The poor babes. I went on a diatribe tonight, about 40 minutes I think, about Texas. I'd had two glasses of Shiraz. It wasn't pretty. The two 20 something union organizers were flabbergasted when I suggested that unions are not the only, nor primary, structure to serve communities of color. And they were equally flabbergasted with my assertion that the northeast is more segregated than the south. Oh, and that unions have a history of anti-LGBT politics. oops.
Layer onto all of this the irony that earlier in the evening, I had been sitting downstairs looking for the gays - I found the theatre party instead, which by the way was full of gays - but I digress...
I was sitting at the bar down stairs looking for the gays. I see two black women with dreds at the counter. I think, maybe? But I watch, listen, observe. No. They are not gay. At all. In fact, they are with the two men on either side of them.
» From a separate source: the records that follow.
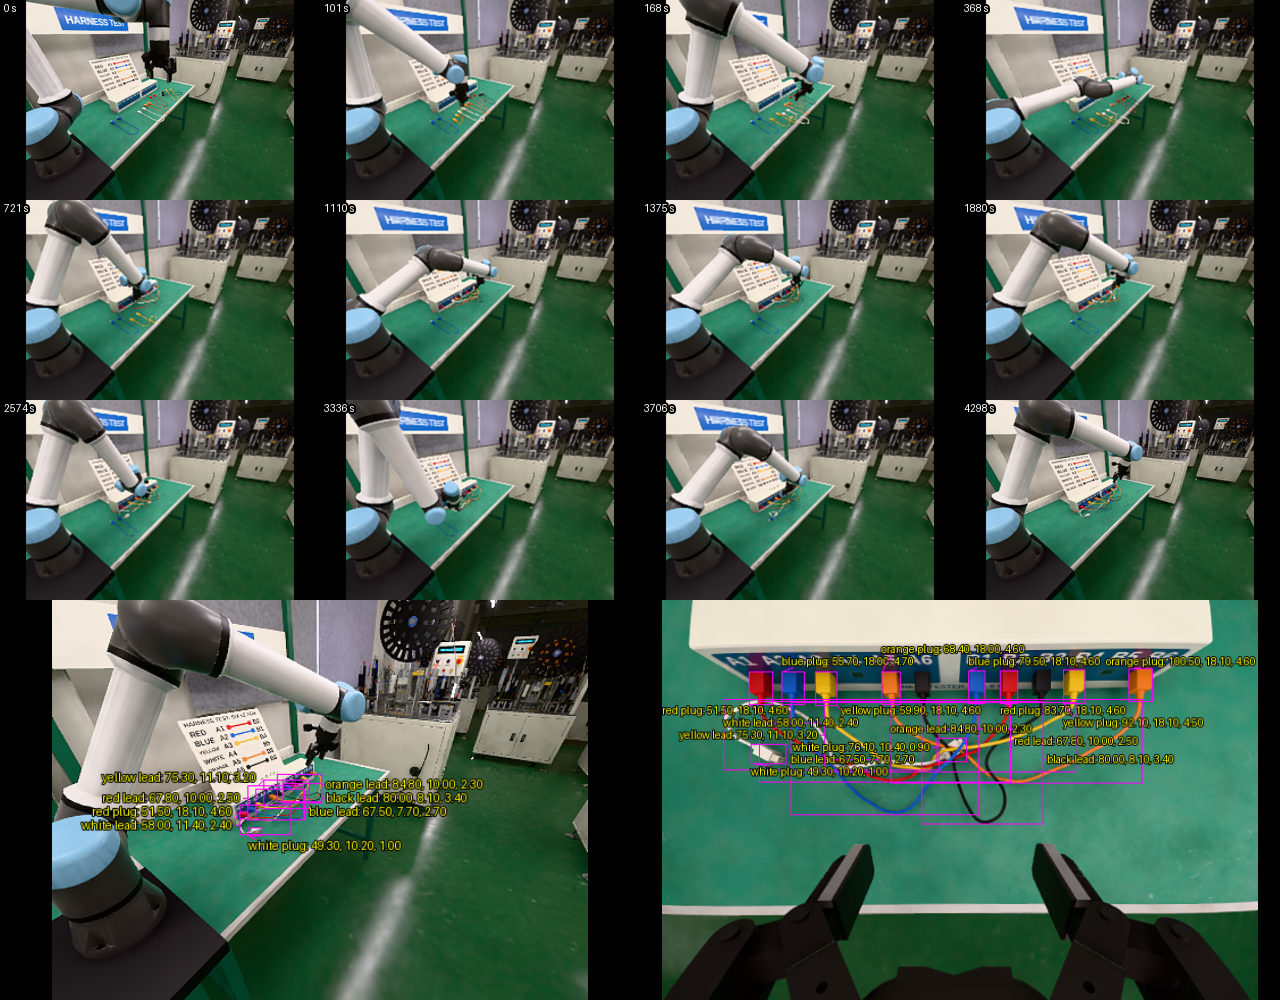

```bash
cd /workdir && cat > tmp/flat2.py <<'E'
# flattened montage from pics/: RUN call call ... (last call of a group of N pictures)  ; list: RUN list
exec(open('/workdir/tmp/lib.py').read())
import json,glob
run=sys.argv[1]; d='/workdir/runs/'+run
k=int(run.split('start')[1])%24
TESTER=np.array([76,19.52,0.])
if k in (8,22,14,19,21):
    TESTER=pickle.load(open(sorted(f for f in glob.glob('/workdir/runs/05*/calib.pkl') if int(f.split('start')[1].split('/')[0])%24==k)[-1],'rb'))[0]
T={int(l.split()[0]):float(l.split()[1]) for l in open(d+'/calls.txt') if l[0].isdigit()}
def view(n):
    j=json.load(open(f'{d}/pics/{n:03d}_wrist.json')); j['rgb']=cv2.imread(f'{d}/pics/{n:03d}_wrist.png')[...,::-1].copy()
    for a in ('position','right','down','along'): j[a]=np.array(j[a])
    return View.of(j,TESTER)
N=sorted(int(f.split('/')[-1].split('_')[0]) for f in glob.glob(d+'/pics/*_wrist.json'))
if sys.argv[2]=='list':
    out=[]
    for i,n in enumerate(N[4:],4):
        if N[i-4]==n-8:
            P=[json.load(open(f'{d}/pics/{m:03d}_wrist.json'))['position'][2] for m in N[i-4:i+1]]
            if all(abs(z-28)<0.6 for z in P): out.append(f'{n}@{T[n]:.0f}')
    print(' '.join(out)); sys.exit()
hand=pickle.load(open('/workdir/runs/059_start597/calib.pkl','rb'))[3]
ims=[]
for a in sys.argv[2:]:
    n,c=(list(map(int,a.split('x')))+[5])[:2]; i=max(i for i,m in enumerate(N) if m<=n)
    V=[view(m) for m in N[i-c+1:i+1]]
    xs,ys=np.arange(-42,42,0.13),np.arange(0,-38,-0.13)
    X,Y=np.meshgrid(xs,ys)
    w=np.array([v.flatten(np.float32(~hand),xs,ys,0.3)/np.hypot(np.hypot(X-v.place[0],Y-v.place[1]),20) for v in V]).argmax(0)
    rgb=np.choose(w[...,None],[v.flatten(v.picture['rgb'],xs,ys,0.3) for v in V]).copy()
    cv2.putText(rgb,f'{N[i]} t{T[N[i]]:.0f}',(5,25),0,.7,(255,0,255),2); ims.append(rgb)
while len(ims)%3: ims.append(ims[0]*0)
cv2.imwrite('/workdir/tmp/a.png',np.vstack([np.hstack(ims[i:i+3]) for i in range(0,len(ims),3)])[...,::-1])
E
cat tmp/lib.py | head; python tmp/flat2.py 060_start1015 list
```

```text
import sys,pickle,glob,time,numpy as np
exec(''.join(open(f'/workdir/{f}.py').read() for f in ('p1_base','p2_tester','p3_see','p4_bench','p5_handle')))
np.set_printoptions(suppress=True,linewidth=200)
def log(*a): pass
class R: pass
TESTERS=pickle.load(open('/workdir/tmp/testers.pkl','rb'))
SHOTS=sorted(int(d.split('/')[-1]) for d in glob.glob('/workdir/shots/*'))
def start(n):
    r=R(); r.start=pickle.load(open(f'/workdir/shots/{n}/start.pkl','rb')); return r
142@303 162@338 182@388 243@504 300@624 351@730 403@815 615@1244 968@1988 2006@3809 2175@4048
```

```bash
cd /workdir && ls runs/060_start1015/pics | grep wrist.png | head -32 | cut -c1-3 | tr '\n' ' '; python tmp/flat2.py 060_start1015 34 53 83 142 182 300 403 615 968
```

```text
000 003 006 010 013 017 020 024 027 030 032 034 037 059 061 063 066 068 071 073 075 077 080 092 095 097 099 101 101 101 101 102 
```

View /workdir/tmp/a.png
Pedro Martinez comes on the screen. The Yankees are playing the Phillies. I text JM as a moment of irony, since she's a die hard Mets fan and actually almost stopped talking to me when she found out I like the Yankees (watching the yankees! thinking of you. lol. just kidding. love you. xo) One of the women goes, "Now where is he from?" Cause, of course, Pedro is sporting the jerry curls (can someone get it out on the APB that even though the 80s came and went and came and went and came and g-d why don't they just GO, jerry curls were ALWAYS a bad a idea???!!), and he sticks out as strictly not...i'm letting you complete this sentence.
So, I assume her partner says, "D.R." cause next thing you know the woman is talking about the D.R.
"D.R.? I've been there. You can buy any girl you want there."
I can't hear the men. Only the women.
"Me, no I wouldn't buy a man, but I'd sure have sex with one if someone else bought him."
So, I just watch, listen, think about the fact that we're in The Study - this upscale hotel with an upscale pretense of a bar in the middle of New Haven on a Thursday night and really I'm just looking for the gays when I know they are down the street at the working class bar called Partners where I've hung out every time I go straight crazy, and listening to two black women talk about how they would sleep with a bought ANYTHING.
I'm not against sex work. Really, truly I'm not. I just think it's intense how casual it can be to talk about buying anyone. And how flesh is once again reduced to sex.
So, I watch the rest of the baseball game, actually enjoying it, and then infiltrate the Yale Rep after party. I feel at home in the midst of all the theatre folks. I am at home. After my brief "What the fuck am I doing in a PhD in Anthro?" moment, cured by the satay and the first glass of Shiraz, I actually start a conversation with one of the theatre folk and have a blast. I could almost believe that I had found the gays, since so many of the theatre folk were of that inclination. Alas.
And then, it's over. And I start heading out the door. And then I see them: the non-theatre gays. They are really there. Turns out, they were in the PENTHOUSE. Of course. How could I have made such a mistake?
So I head upstairs with AL, who has agreed to join me in my debut entrance to Yale gay anything. And there they are. The doors to the Penthouse open, the view is stunning and the room is full of...boys. And then I see them.
And I proceed to horrify them over my second glass of Shiraz. And then say goodnight.
I stumble home across New Haven streets up to my apartment where I text AL. She had to leave for the sake of homework. I stayed, talking about something. Feeling old. Like some drunken organizing veteran sharing war stories.